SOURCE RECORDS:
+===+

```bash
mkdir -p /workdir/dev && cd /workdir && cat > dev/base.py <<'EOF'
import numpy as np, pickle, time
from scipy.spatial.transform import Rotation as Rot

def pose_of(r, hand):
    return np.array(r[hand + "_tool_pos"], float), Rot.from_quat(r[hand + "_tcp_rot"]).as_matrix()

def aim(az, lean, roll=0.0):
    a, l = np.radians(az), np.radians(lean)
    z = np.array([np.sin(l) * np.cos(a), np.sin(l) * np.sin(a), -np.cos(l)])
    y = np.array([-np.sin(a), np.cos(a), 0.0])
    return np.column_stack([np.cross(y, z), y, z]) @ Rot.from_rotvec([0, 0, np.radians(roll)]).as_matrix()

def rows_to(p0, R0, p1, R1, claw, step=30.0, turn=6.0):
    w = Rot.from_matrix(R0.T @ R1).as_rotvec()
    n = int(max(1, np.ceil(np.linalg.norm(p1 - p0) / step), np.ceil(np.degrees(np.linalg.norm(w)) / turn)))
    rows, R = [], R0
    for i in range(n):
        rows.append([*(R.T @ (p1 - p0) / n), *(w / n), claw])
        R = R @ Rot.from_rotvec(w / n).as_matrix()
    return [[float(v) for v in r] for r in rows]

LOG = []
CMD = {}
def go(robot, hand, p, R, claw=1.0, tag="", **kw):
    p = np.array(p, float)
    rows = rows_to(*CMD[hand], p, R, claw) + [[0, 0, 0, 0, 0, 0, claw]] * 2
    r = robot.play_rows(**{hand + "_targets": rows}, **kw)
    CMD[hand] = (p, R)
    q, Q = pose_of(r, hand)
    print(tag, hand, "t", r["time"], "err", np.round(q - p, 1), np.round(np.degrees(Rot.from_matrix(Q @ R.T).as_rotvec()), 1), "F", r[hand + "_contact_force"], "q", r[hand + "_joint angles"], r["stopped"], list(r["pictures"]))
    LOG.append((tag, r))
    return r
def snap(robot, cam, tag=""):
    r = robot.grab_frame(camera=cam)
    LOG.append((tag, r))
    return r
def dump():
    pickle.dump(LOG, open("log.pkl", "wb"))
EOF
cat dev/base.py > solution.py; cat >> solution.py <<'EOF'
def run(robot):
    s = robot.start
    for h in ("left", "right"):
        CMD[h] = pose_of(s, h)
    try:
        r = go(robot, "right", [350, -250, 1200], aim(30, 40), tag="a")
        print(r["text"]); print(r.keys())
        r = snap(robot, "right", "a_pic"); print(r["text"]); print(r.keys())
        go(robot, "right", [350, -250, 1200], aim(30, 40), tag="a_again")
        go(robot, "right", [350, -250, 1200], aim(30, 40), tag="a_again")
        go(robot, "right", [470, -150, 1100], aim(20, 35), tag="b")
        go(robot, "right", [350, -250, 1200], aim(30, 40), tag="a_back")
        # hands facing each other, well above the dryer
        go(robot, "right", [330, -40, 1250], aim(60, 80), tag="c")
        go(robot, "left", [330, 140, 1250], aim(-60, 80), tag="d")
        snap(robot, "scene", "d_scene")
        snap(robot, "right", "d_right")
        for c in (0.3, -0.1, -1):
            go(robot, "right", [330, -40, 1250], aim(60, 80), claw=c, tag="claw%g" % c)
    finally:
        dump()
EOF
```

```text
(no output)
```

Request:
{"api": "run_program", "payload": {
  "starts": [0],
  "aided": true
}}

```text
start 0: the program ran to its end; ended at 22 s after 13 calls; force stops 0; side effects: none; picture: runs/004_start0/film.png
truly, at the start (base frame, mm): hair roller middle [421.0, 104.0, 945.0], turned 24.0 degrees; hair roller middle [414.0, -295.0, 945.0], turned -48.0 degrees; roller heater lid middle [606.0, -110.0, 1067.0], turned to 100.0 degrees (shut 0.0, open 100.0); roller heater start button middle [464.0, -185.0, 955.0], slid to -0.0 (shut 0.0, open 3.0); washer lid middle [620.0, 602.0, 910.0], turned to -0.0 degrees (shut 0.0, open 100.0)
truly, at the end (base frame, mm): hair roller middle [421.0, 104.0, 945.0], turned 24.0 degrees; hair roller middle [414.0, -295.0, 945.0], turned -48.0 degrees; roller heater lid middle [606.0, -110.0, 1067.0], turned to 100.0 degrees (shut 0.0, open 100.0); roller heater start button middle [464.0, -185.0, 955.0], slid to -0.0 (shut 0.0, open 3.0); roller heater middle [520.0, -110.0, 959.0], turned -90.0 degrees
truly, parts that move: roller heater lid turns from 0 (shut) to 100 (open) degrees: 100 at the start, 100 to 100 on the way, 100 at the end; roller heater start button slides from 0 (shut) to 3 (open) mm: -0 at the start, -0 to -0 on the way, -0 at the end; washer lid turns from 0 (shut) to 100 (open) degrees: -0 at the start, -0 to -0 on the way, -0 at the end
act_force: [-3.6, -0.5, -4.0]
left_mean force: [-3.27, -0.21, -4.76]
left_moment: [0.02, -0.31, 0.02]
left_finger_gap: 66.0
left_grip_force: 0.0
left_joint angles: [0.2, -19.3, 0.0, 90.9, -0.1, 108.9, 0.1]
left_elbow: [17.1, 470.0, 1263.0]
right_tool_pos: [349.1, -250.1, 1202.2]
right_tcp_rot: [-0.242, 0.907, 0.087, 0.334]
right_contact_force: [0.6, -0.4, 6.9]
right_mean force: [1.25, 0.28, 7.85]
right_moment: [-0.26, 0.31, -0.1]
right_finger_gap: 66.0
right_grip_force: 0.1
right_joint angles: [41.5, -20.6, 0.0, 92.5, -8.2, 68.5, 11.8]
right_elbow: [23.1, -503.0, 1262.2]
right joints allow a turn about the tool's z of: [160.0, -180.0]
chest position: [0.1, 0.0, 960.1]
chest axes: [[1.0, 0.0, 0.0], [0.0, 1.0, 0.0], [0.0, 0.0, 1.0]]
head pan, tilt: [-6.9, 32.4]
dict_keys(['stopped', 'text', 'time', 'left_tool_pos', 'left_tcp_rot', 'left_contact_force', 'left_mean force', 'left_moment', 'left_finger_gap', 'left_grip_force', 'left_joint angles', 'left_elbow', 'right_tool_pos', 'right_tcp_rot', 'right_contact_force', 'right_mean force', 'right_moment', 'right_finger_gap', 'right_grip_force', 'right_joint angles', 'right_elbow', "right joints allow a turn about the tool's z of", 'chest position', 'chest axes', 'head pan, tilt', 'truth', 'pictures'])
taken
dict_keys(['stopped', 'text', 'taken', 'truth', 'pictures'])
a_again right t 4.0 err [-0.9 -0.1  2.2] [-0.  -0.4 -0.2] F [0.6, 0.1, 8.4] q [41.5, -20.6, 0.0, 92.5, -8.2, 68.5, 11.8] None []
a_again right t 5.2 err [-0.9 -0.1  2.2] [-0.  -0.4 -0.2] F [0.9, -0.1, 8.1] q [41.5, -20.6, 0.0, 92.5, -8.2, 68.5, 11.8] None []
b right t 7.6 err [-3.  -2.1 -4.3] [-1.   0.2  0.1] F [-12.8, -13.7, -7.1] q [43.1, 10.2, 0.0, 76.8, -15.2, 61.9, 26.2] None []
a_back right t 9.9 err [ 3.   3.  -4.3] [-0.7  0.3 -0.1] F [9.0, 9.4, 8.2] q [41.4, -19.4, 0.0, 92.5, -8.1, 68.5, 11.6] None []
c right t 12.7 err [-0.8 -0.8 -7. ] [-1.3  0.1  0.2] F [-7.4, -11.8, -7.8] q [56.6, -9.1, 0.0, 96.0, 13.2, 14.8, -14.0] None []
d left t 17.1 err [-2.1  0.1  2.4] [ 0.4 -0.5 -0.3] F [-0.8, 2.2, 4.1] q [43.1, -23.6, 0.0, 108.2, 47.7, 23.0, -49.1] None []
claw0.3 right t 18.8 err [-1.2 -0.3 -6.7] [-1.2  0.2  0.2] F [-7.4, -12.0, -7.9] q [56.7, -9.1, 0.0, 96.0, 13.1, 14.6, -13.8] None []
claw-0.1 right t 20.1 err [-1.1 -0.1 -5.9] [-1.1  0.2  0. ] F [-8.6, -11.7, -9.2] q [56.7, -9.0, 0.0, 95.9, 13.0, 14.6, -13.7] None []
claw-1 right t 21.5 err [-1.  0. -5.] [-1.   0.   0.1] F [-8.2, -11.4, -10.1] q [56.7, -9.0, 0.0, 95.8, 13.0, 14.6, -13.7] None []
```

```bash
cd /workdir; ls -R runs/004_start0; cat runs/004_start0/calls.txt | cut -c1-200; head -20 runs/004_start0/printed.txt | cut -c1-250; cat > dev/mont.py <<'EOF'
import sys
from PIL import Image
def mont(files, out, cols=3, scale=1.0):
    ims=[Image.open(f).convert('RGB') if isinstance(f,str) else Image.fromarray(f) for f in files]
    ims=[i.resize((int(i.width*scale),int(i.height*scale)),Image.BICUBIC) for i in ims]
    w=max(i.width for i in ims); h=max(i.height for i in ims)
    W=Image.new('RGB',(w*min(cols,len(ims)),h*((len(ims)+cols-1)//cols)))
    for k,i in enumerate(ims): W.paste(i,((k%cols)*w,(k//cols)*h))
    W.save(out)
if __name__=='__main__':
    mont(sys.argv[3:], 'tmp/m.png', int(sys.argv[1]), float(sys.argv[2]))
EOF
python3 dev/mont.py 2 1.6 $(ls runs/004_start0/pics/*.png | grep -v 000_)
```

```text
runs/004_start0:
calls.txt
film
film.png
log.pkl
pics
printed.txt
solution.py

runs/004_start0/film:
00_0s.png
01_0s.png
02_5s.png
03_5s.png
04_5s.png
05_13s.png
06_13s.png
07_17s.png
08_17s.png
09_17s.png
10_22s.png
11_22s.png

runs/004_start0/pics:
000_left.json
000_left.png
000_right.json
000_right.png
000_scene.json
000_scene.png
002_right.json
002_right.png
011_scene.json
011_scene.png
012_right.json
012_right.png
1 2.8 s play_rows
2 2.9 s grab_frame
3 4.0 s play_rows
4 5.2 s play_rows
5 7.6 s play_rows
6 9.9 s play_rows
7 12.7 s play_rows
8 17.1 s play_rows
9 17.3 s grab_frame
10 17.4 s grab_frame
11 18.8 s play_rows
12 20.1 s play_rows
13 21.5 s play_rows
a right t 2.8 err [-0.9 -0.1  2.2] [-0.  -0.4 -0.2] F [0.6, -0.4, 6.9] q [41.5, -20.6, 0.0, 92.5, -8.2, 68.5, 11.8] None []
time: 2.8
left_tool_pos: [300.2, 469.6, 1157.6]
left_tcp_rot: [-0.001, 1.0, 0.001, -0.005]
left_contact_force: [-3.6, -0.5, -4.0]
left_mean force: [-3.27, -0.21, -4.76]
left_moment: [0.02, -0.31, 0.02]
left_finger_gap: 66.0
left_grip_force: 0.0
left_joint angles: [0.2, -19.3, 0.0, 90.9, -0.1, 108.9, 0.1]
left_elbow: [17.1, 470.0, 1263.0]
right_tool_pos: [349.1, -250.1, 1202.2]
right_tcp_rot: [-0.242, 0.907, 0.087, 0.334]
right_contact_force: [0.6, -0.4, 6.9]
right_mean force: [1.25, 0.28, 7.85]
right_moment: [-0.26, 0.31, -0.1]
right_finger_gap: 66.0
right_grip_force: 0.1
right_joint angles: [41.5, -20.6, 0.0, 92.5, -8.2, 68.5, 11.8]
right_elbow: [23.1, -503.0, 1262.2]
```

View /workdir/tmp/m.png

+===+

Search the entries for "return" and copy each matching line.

    return np.array(r[hand + "_tool_pos"], float), Rot.from_quat(r[hand + "_tcp_rot"]).as_matrix()
    return np.column_stack([np.cross(y, z), y, z]) @ Rot.from_rotvec([0, 0, np.radians(roll)]).as_matrix()
    return [[float(v) for v in r] for r in rows]
    return r
    return r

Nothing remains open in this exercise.